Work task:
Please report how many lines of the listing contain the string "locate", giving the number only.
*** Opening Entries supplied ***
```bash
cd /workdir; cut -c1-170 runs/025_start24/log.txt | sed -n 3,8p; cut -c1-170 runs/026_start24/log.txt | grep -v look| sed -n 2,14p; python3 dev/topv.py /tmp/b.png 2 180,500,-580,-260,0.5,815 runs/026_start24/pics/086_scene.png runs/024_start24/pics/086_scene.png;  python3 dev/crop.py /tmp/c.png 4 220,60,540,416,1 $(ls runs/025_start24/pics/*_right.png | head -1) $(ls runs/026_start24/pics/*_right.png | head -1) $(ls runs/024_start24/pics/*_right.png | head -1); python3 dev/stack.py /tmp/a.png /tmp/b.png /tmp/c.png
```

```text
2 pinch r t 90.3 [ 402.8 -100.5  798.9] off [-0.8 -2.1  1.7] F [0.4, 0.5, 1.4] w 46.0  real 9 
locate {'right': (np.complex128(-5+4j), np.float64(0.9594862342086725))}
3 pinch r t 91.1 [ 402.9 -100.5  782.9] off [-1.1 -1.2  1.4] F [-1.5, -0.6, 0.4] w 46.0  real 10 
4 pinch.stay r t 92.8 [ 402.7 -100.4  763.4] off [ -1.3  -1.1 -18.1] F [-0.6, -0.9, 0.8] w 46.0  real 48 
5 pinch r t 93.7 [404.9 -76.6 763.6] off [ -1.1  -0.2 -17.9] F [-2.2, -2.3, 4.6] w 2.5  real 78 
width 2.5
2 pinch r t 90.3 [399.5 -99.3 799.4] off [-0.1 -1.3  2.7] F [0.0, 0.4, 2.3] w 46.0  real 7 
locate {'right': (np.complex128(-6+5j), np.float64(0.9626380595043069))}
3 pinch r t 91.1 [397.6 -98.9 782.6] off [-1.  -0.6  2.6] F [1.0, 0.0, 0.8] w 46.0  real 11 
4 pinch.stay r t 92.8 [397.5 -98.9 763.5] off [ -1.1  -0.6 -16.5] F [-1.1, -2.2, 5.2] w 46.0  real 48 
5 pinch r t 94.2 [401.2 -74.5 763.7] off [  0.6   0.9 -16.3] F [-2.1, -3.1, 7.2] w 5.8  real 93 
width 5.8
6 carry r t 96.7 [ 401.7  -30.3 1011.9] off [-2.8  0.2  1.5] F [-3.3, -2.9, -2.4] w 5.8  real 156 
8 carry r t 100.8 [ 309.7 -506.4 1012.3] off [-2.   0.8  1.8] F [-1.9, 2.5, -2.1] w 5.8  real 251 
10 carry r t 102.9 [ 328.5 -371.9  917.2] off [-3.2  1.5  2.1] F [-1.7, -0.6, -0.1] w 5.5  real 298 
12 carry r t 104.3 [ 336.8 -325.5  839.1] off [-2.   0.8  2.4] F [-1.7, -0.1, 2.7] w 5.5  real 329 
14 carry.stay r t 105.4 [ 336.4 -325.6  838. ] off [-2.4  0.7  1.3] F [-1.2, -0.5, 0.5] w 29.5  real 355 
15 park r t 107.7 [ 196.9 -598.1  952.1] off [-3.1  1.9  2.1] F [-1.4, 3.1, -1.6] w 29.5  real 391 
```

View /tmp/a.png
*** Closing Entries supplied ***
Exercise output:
2